アンティークマン

 裸にて生まれてきたに何不足。

不合格者だって独裁政権を執れる 勉強すれば…

2013年02月15日 | Weblog
 ここしばらくは、合格した喜びと不合格の悲しみが日本中で交錯します。生まれてこの方、不合格続きという人はまずいないでしょう。誰しもが一度や二度は、合格の喜びがあったはず。赤ちゃんはどうなんだって?あ、赤ちゃんは…この世に出ることに合格した喜びがあるじゃないですか!本人の記憶にはないでしょうけどね。

 合格したときは、天下を取ったような気持ちになる。古代中国の四大「会心事」の一つにも掲げられています。
 1 長い日照りの後の湿り雨
 2 遠い異国で旧知に会ったとき
 3 新婚が部屋で差し向かいになったとき
 4 進士に見事及第したとき
 進士への及第というのは、科挙に合格したということ。「蒼穹の昴(浅田次郎)」に詳しいが、科挙は、すさまじいまでの努力をしても合格するのは至難の業だったという。「艱難汝を玉にす(かんなんなんじをぎょくにす)」玉になってしまえば、もう怖いものなし。生死をかけて勉強したわけ。

 今の日本の若者に、「生死をかけて勉強しなさい」と、言ったらどんな反応をするだろうか?寝食を惜しんで勉強するのは、せいぜい1%…?「艱難汝を玉にす」と、諭したら、「玉(タマ)になんかなりたくない!」と、おっしゃる方が99%かと。
 「蛍の光窓の雪」などと言おうものなら、「ありえへんやろ!」と、たしなめられそう。

 科挙に挑んだ若者達以上に勉強したと思われる人が…あの悪名高き、アドルフ・ヒトラー。ヒトラーに興味のある人は、「中等学校さえも、出ていない。ウィーン美術アカデミーの入試も、2度挑戦して2度不合格。そのヒトラーの、どこが、科挙試験以上に勉強したというのか!」となるでしょう。

 ヒトラーは、 放浪生活→ドイツ帝国の兵隊→政界進出→独裁政権という生涯をたどったのですが、大きな問題を抱えておりました。それは、中等学校も満足に卒業していない…つまり、知識に欠けていた。特に、独裁者になってからは、権力維持=勉強(読書)だった。そこで、毎晩1~2冊の本を読むことを自身に義務づけ、実践したという。その蔵書、およそ1万6千冊!
 ヒトラーは、「何に合格したか?」。「ドイツ国家社会主義労働者党(NSDAP、早い話が、ナチス)」の指導者になったのが合格でしょうか?

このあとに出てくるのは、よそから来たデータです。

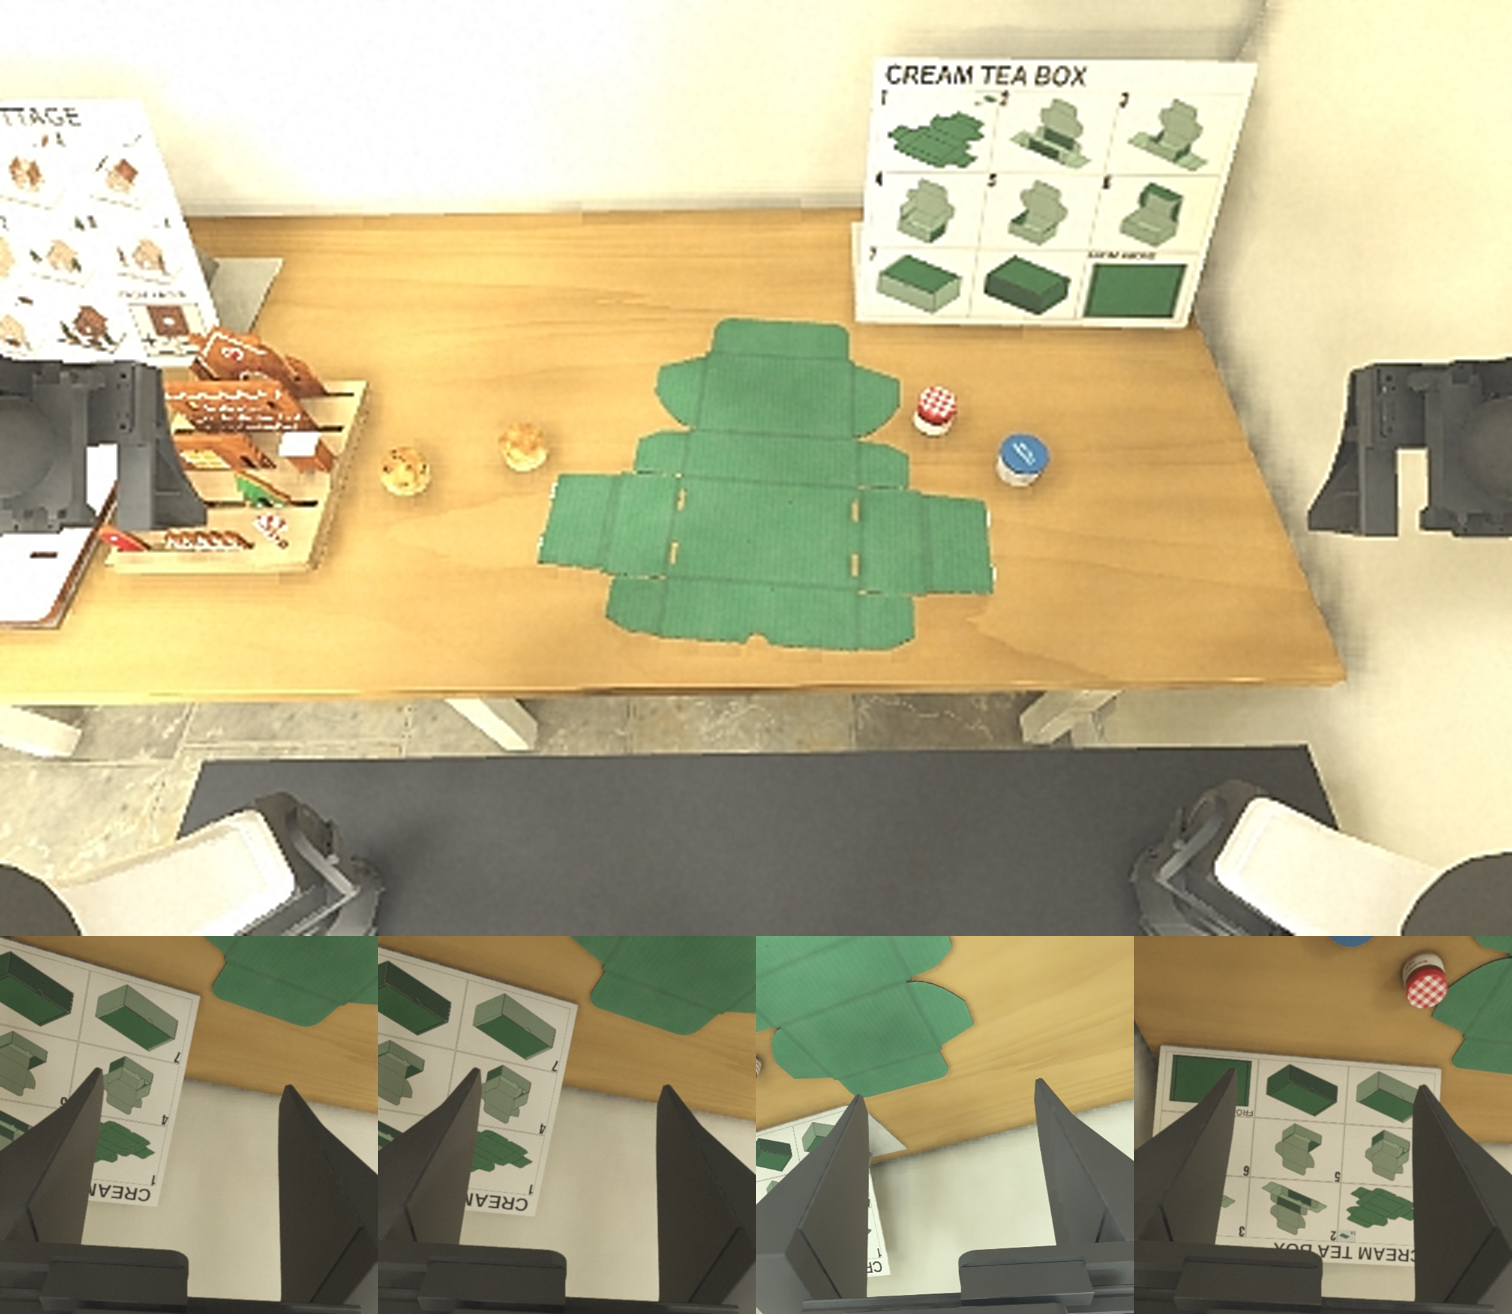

 (不合格の若者に)「スマホをいじくっていないで、勉強しなさい。ヒトラーは、毎晩1~2冊の本を読んだんだよ」と、言ったら…嘲笑されますかねえ。
 嘲笑されたら言ってやりたい。「だから、不合格なんだぁーっ!」
 えっ?ヒトラー自体を知らないんじゃないかって?

 ヒトラーに学ぶべきこととして、ウィーン美術アカデミー(中等学校を卒業していなくても受験できた)に不合格だったが、結果的に独裁者へまで登りつめたというところ。独裁者を目指せということではもちろんなく、一度や二度の不合格に落胆することはない。別の世界が広がるよということ。もちろん、必死で勉強しての話ですがね。
 
 そして、今日も、合否の悲喜こもごもが日本中で…。